When a Virginia elections official pulled a name out of bowl on Thursday, he didn’t only hand Republicans a 51-49 majority — the tiebreaker will also make it a little harder for the state to expand health coverage to 400,000 low-income Virginians.
Virginia Democrats won the governor’s seat on Election Night and very nearly swept to a shocking takeover of the state House. But they fell short after recounts and Thursday’s tiebreaker in the race between Republican David Yancey and Democrat Shelly Simonds (both got 11,608 votes) left the GOP hanging onto a bare majority.
Medicaid coverage for hundreds of thousands of low-income Virginians has been at stake throughout the campaign and the last month of recounts and bowl drawings.
Democratic Gov. Terry McAuliffe and Virginia Republicans in the statehouse have been locked in battle for years over expanding Medicaid under Obamacare. Virginia is one of the 19 states that has refused to expand its Medicaid eligibility as the health care law allows.
The state estimates that more than 400,000 people in and near poverty have been denied Medicaid coverage as a result.
Democrats — on the back of the landslide win by Ralph Northam to take the governor’s seat — very nearly won enough seats to take control of the Virginia House of Delegates. They could have voted as soon as January to expand Medicaid, which Northam pledged to do if he was elected.

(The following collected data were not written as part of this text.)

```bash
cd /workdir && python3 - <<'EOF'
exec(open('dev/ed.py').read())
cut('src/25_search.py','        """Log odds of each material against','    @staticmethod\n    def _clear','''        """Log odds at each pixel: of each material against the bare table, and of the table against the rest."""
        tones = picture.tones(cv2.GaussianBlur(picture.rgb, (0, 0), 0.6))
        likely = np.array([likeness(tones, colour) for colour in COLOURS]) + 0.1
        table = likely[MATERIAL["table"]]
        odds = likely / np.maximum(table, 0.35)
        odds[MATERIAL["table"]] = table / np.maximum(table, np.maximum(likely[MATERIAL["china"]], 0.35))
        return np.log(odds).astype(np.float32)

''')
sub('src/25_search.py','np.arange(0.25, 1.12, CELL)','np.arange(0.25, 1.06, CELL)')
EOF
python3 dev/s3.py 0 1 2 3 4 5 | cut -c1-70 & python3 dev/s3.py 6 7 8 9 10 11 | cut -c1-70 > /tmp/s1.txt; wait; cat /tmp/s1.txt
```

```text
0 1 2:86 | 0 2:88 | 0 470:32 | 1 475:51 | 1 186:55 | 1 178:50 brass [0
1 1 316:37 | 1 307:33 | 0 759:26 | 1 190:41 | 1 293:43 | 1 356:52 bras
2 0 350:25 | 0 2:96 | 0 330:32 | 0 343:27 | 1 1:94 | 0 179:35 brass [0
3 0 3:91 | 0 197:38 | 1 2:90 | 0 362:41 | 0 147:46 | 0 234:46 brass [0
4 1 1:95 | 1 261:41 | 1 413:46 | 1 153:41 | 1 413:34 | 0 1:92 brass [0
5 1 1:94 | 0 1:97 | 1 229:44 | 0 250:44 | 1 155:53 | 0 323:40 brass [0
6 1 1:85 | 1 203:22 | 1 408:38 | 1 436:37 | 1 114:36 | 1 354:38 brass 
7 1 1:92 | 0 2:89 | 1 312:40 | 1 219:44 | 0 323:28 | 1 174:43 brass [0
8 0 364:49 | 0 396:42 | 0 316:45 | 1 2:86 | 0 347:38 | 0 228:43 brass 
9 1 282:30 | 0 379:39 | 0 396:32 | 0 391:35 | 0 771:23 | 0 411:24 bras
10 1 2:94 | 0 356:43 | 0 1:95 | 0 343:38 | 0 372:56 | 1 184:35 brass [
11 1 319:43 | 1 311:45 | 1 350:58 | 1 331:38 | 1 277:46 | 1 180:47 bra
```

But they came up just short. Here is Vox’s Andrew Prokop:
Incumbent Delegate David Yancey (R) led his challenger Shelly Simonds (D) by a mere 10 votes heading into a recount. That’s the sort of margin that often shifts during a recount, due to errors in the initial tally.
So the recount for the 94th District took place in December — with observers and lawyers from both campaigns, as well as many journalists, in attendance so as to prevent any mischief. And at the end, the margin shifted just enough to give Simonds the victory — 11,608 votes to 11,607.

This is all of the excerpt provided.